Is there a way to construct a webview in reader mode when it is available?
Forum Archive
Webview and Reader mode
@ihf, according to this stackoverflow answer, neither UIWebView or WKWebView have such a mode built in. SKSafariViewController has it, naturally, but I do not know if it is usable in Pythonista.
As a quick fix, they suggest using a web service to scrape the readable content for you. I.e. load this url to the webview: http://www.readability.com/m?url=YOUR_URL_HERE
I guess you could also load the page first with e.g. requests, then get just the text from the page with BeautifulSoup, and present that.
@mikael Thanks! Unfortunately, Readability is no longer available and the browser's Reader view/mode produces much prettier output than what I am likely to get by merely parsing text (no images, etc.)
Apparently there are some ways to get Apple's version of readability on the desktop:
https://github.com/amumu/safari-reader-js
Should be possible, I think, to execute this in a webview, or @mikael's JavaScript framework, though I have not tried.

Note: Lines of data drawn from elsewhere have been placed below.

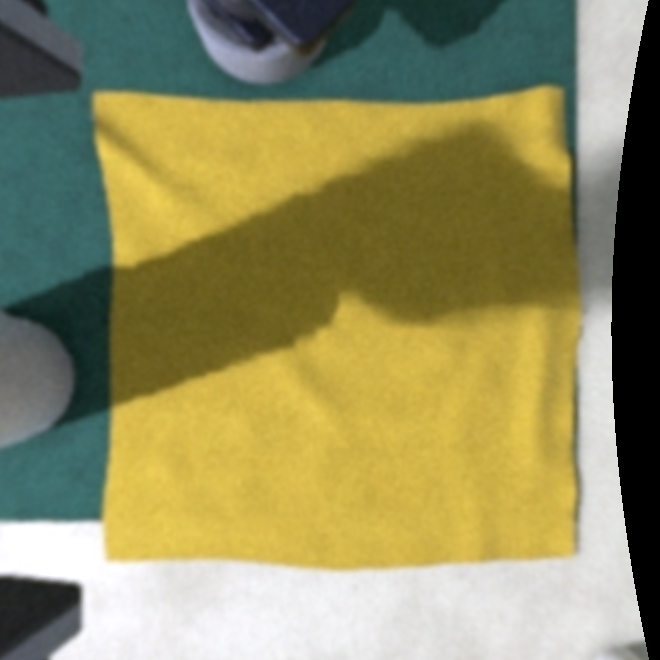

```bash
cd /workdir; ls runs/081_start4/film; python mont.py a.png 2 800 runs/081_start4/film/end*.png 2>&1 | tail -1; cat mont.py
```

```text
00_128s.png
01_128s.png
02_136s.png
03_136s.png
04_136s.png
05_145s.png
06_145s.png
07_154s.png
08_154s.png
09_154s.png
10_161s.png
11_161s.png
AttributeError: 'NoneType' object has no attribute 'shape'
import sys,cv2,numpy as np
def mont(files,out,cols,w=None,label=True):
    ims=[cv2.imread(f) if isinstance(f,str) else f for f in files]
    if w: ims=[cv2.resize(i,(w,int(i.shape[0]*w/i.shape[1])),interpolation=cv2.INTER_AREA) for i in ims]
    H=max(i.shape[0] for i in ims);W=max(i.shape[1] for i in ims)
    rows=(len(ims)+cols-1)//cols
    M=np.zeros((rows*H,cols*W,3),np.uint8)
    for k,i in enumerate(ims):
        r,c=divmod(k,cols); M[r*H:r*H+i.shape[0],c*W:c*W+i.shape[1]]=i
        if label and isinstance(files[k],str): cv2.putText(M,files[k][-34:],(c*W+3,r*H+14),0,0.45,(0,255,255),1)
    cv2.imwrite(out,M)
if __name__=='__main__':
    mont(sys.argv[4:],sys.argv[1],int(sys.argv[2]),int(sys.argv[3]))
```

My goal is to permit the RSS Reader script to load articles in Reader mode when possible.
Have you tried executing the JavaScript in a webview?
@jonb I tried this:
(reader.js is a string with the js code)
wv = ui.Webview()
wv.load_url(‘https://www.nytimes.com/2019/01/29/climate/global-warming-extreme-weather.html’)
wv.eval_js(reader.js)
wv.present()
Obviously, missing something...
@ihf I think that between load_url and eval.... you need to wait the page is loaded
web.load_url(....)
# wait for documentState to start loading,
for i in range(10):
if web.eval_js('document.readyState')!='complete':
break
time.sleep(1)
# ...then wait for it to complete
while web.eval_js('document.readyState')!='complete':
time.sleep(1)
My web view is a subview of an ui.View already presented
@ihf or use webview.delegate (see help) to check if url did finish loading
@ihf Try
import ui
class MyWebView(ui.View):
def __init__(self,url):
self.width, self.height = ui.get_screen_size()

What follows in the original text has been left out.